I’ve never known anyone who loved Christmas the way my late friend did. She was my husband’s cousin, and they shared their childhoods through family gatherings and holidays. He speaks fondly of those days, but she spoke of them with reverence. They were, in her mind, nothing short of perfection. She remembered, in great detail, every food, cookie, candy, gift and song. She could recall which years they had snow and which years they did not. She would even talk about the wrapping paper and decorations.
Thinking back to my own childhood, I can’t remember any major holiday catastrophe. I spoke with my mother about this, and she filled me in on the time Dad began to paint the living room the night before she was set to have all twenty-five members of our family come to our home for Thanksgiving. They both laugh about it now. We reminisced about the time we got a “fresh” turkey that turned out to be anything but.

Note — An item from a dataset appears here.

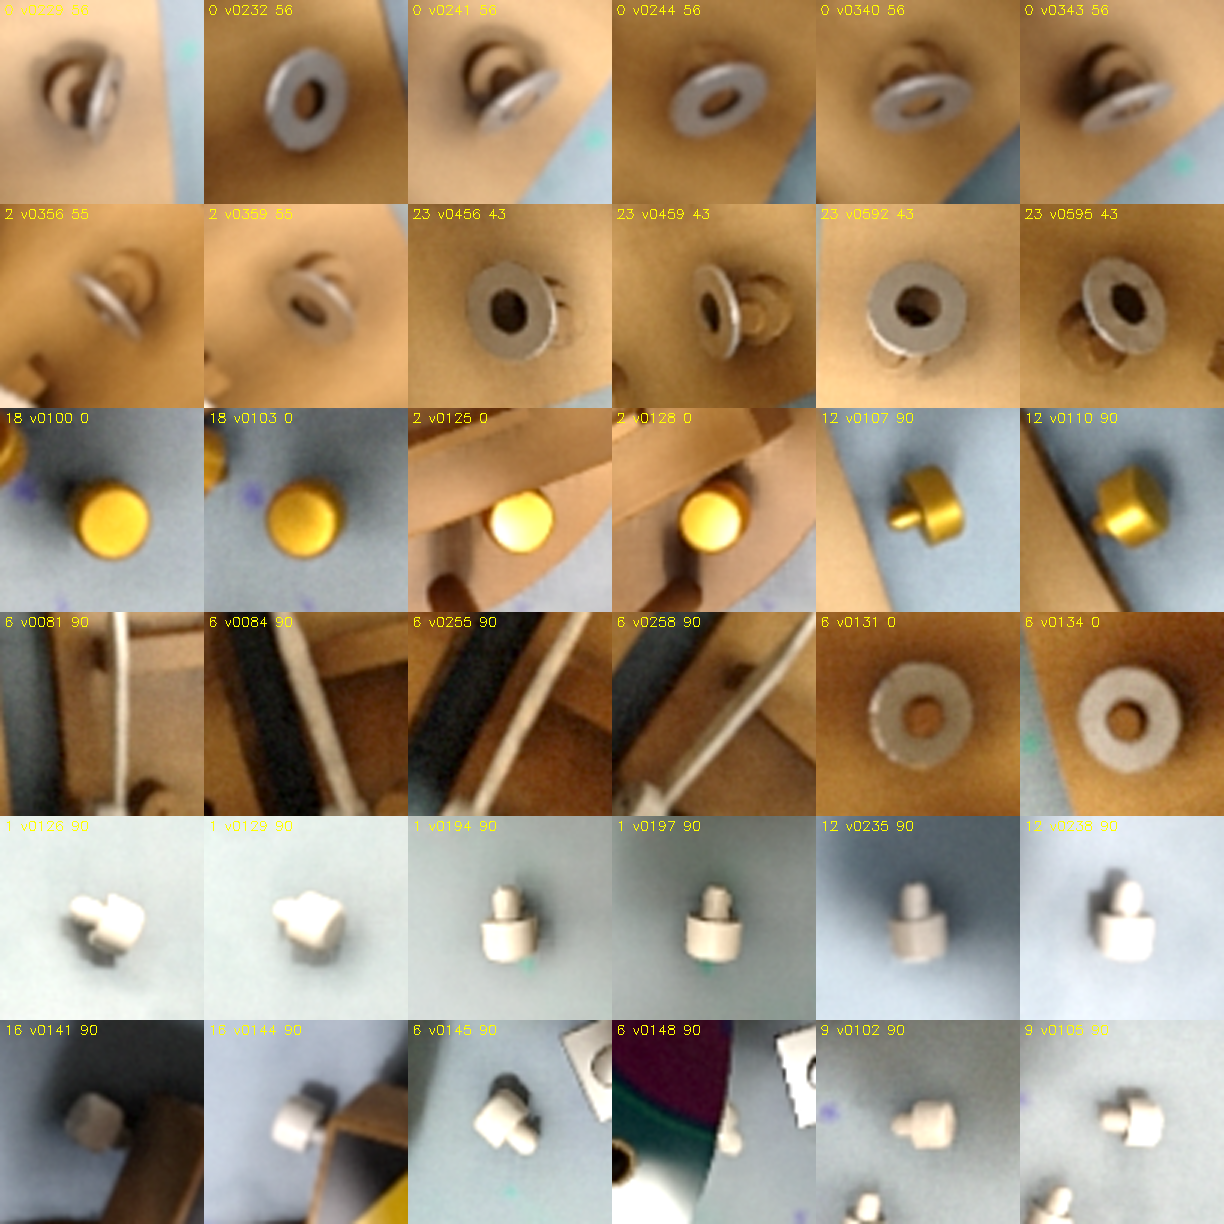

We had beef that evening instead. There were mix-ups over gifts; there were out and out bad gifts. There were ruined desserts. There was the time my grandmother set her freshly made peanut brittle out on a bench on her porch to cool, and when we went out to retrieve it we found my cat curled up on the warm pan, fast asleep, fur stuck to Gram’s handiwork.
The point is this: Holidays are not perfect. Nothing in life is. But if we focus on the good things, the happy memories, and learn to laugh at the calamities, maybe we can stop stressing and learn to have that same love of the holiday season that my friend had.